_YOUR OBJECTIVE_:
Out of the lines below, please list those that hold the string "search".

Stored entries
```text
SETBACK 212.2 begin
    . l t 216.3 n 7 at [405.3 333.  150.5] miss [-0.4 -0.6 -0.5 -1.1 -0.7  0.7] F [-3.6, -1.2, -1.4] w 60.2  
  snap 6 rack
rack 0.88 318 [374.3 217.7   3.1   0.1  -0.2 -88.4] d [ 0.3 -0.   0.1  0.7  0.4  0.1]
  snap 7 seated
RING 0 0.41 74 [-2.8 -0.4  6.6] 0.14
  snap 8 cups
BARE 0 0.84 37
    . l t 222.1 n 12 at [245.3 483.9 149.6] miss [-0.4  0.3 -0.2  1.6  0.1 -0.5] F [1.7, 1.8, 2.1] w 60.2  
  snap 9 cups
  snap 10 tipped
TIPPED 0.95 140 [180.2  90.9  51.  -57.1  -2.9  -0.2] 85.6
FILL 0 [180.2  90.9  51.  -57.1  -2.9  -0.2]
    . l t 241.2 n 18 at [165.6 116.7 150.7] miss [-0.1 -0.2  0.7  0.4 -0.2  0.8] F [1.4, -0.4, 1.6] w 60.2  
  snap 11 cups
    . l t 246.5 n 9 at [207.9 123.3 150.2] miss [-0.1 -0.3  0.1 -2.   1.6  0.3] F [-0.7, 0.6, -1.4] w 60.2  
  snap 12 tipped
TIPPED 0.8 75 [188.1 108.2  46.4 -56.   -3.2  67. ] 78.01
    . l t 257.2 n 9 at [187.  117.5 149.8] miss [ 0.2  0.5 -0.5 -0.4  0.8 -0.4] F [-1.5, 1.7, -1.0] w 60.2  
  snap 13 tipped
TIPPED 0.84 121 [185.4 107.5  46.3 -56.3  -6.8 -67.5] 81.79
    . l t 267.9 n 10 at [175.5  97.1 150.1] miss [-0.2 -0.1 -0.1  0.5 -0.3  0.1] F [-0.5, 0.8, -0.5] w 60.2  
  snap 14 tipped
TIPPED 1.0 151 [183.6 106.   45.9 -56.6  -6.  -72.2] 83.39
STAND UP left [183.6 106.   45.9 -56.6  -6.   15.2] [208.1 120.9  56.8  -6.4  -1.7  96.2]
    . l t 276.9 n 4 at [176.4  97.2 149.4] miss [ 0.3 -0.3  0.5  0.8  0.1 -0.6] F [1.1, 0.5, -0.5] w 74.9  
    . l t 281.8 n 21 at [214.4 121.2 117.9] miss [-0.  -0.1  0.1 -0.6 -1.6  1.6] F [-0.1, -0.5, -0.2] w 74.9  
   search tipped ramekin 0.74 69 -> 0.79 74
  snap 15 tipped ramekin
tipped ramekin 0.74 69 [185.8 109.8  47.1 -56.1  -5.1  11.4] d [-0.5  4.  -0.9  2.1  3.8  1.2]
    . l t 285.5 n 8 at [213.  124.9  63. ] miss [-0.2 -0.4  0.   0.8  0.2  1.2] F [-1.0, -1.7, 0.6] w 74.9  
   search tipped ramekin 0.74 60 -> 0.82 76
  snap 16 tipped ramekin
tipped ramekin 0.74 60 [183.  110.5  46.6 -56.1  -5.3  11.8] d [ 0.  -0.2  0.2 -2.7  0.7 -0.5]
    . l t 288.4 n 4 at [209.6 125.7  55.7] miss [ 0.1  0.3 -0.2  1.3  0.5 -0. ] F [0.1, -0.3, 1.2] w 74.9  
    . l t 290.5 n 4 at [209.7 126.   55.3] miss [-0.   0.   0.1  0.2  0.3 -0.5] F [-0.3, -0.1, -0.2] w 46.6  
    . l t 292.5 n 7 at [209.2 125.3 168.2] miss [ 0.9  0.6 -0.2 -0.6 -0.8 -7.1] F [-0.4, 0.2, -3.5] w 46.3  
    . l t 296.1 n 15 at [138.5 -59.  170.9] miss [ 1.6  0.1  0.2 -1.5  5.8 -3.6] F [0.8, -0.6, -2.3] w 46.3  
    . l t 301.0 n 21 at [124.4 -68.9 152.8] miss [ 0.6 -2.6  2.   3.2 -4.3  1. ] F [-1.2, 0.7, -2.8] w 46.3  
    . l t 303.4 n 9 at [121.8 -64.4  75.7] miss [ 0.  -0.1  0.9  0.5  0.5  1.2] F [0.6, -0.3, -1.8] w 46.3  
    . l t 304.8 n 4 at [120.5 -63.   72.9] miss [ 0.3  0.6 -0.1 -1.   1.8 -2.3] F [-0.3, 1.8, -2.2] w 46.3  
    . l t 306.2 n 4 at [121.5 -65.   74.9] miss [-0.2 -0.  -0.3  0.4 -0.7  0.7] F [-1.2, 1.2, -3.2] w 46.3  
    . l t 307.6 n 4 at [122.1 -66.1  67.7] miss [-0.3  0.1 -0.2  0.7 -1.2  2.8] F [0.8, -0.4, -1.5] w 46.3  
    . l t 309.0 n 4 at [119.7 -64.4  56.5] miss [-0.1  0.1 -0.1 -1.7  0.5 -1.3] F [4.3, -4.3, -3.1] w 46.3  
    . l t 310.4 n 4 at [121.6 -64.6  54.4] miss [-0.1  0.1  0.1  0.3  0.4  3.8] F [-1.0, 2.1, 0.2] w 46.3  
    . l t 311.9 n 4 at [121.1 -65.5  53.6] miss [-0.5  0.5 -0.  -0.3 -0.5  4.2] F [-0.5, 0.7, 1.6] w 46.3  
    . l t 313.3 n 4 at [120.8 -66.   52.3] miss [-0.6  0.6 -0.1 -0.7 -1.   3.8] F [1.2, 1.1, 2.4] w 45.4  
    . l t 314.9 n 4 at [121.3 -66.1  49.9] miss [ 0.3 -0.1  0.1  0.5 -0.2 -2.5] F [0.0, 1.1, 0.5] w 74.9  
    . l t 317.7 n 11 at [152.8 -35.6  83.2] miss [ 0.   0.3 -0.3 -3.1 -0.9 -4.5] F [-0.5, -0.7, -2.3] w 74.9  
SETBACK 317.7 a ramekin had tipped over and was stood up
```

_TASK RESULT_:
   search tipped ramekin 0.74 69 -> 0.79 74
   search tipped ramekin 0.74 60 -> 0.82 76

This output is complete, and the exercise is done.